Quando são ouvidos os eleitores de Trump, somente 6% acham que Biden ganhou legitimamente a corrida presidencial de 2020, enquanto 90% afirmam que não. A narrativa do ex-presidente também ressoa no eleitorado de DeSantis: 54% deles dizem que não foi uma vitória legítima, percentual que chega a 19% dos votantes de Haley.
Quase 6 em cada 10 eleitores entrevistados têm pouca ou nenhuma confiança no sistema jurídico americano. Isso também mostra como foi bem sucedida a estratégia de Trump de comparecer espontaneamente às audiências judiciais como réu em seus processos em Nova York e Washington, em vez de ir a Iowa nos últimos dias antes da votação. A imagem de vítima de perseguição política tem tido aderência na sua base.
Outro indicador forte de como o discurso de Trump influencia e é influenciado pelo contexto de diversas regiões estadunidenses é a questão da imigração, considerada pelos republicanos de Iowa a mais importante do país para 4 em cada 10 entrevistados. Aproximadamente um terço disse que era a economia.
Quase três quartos dos entrevistados disseram que os imigrantes são negativos para o país e aproximadamente 9 em cada 10 participantes apoiam a construção de um muro ao longo da fronteira sul do país. A retórica anti-imigração também é usada de forma recorrente pela extrema direita europeia e não surpreende o tema ter sido abordado de uma das piores formas por Donald Trump em diversas ocasiões.
Em um discurso proferido em New Hampshire, em 16 de dezembro, o ex-presidente afirmou que os imigrantes estavam "envenenando" os Estados Unidos. "Isso é o que eles fizeram. Envenenaram instituições psiquiátricas e prisões em todo o mundo – não apenas na América do Sul, não apenas nos três ou quatro países em que pensamos, mas em todo o mundo. Eles estão vindo para o nosso país, da África, da Ásia – de todo o mundo. Eles estão entrando em nosso país", disse, emulando termos utilizados por Hitler a respeito do mesmo assunto.

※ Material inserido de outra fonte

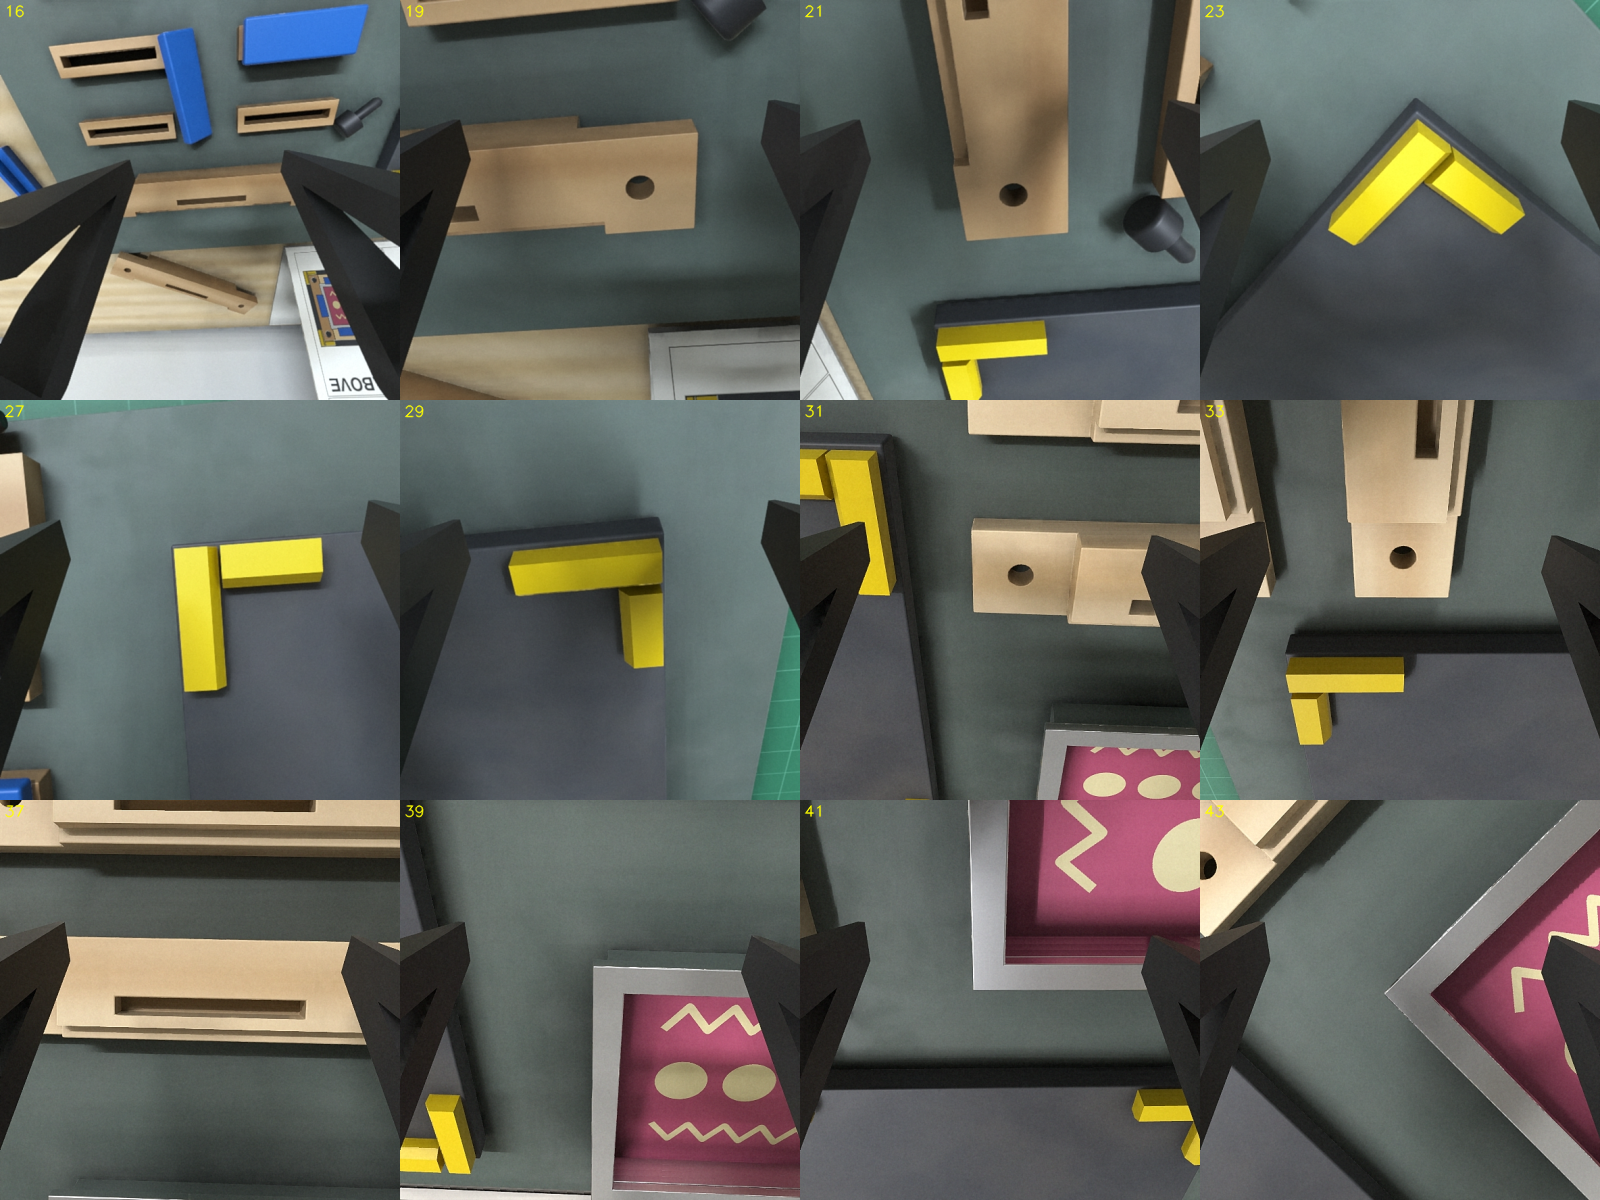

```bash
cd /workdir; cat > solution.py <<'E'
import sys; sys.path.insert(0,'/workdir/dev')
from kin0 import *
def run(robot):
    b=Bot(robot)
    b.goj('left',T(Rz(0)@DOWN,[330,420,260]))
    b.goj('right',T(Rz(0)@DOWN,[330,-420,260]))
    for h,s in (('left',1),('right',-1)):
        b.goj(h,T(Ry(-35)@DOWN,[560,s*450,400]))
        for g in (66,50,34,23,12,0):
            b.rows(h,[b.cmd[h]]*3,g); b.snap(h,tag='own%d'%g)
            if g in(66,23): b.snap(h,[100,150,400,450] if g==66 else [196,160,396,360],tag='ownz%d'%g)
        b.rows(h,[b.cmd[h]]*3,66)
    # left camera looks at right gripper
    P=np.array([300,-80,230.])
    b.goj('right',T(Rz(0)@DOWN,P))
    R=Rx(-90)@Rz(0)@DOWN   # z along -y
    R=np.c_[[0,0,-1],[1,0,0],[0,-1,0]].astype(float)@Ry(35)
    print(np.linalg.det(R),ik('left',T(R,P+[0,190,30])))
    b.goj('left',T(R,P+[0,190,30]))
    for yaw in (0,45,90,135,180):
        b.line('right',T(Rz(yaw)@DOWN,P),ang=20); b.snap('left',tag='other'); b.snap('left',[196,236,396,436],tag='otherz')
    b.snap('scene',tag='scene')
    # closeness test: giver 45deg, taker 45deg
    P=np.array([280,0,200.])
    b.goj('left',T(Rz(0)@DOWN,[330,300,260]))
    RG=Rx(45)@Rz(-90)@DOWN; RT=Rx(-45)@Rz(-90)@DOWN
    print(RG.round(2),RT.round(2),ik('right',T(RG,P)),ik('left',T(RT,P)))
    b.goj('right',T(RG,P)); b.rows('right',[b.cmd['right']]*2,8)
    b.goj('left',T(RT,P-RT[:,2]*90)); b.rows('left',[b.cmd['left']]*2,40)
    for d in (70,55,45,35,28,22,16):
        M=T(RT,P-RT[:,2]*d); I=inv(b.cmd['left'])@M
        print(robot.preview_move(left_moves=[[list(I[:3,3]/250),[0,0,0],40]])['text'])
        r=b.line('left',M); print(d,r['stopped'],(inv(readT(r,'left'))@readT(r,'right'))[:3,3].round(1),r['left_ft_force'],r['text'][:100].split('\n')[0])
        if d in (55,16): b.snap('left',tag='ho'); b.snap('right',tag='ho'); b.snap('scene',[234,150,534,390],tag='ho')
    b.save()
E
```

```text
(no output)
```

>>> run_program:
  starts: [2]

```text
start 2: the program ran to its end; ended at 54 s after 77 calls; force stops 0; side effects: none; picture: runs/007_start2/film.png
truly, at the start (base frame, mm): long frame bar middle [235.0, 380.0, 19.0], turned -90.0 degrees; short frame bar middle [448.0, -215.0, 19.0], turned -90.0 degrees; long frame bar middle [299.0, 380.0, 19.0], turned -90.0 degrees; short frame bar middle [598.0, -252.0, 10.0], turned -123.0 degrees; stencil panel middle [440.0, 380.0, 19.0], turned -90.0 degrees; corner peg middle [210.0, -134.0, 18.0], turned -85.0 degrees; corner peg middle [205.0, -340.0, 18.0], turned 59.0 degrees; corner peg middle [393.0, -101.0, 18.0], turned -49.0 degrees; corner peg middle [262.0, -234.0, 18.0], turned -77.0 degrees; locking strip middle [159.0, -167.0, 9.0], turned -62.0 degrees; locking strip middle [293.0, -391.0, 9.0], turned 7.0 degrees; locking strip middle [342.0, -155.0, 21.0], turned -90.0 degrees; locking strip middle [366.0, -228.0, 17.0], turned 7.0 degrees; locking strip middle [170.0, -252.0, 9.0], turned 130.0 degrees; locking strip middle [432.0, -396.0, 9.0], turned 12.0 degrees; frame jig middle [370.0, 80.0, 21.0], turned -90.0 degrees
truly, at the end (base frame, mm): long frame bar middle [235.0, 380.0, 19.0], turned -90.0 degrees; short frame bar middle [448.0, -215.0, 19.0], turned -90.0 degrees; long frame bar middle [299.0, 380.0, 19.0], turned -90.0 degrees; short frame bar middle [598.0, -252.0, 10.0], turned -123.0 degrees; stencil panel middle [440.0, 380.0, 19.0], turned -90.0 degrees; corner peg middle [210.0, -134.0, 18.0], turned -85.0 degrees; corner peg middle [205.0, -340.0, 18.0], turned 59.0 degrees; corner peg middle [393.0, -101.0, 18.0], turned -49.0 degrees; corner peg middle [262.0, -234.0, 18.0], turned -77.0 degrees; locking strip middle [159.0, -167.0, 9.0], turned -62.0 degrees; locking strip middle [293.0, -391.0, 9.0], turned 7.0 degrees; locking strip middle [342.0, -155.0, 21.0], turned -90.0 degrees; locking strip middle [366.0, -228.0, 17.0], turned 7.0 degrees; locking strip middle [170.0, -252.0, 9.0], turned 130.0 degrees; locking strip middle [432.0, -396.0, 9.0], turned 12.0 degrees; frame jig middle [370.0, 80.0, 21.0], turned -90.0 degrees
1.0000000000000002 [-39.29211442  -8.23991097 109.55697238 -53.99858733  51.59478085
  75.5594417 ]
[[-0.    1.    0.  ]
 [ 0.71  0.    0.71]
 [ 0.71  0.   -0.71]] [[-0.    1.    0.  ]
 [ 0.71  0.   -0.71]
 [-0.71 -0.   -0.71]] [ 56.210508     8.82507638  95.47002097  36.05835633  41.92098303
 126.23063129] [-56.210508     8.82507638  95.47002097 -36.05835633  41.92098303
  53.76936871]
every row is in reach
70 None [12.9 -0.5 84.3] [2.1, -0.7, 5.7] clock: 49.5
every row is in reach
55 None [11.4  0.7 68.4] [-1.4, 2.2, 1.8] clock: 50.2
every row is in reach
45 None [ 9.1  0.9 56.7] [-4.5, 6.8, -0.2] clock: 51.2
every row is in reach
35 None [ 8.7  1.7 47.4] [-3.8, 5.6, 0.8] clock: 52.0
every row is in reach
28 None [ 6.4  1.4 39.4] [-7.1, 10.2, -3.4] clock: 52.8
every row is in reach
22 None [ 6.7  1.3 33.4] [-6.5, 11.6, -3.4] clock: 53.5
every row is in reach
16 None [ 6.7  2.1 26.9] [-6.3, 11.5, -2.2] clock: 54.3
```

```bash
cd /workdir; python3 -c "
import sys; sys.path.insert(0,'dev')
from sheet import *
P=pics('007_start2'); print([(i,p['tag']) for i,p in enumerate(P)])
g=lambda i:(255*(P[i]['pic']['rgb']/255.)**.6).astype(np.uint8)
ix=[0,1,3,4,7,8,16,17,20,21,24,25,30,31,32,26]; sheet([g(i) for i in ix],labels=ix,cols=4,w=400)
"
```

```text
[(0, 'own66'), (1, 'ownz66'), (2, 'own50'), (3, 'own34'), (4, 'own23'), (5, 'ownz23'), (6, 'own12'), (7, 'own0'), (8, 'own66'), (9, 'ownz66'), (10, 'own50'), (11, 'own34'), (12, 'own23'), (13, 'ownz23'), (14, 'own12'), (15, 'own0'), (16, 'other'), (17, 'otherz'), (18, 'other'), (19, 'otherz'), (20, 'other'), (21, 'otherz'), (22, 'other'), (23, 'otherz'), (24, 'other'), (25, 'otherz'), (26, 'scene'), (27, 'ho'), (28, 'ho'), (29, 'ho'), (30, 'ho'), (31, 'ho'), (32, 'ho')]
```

Pode-se dizer que o eleitor republicano de Iowa é distinto de outros estados. Majoritariamente branco, vindo de comunidades rurais, conservador, mas é um segmento que pode ser decisivo nas eleições. Lembrando ainda que Trump derrotou Hilary Clinton, em 2016, em estados-chave predominantemente urbanos. E uma pesquisa da CBS News indica que 82% dos eleitores republicanos concorda com os termos utilizados pelo ex-presidente para se referir aos imigrantes.
Além do apoio desta parcela dos eleitores, a maioria das figuras proeminentes do Partido Republicano também está com Trump. Ele conta com 135 endossos de republicanos no Câmara e Senado, enquanto DeSantis tem cinco apoiadores e Haley um único apoio no Congresso.
O fato de um conjunto de ideias de cunho extremista ser hoje absorvido com tanta facilidade por parte da população e do establishment político, a ponto de as pessoas fecharem os olhos para quatro processos criminais em que Trump é réu, além de outros inúmeros processos, é um sinal de alerta da erosão do edifício da democracia formal. E sinaliza ainda que o limite entre a direita e a extrema direita nos Estados Unidos vai se tornando cada vez menos visível.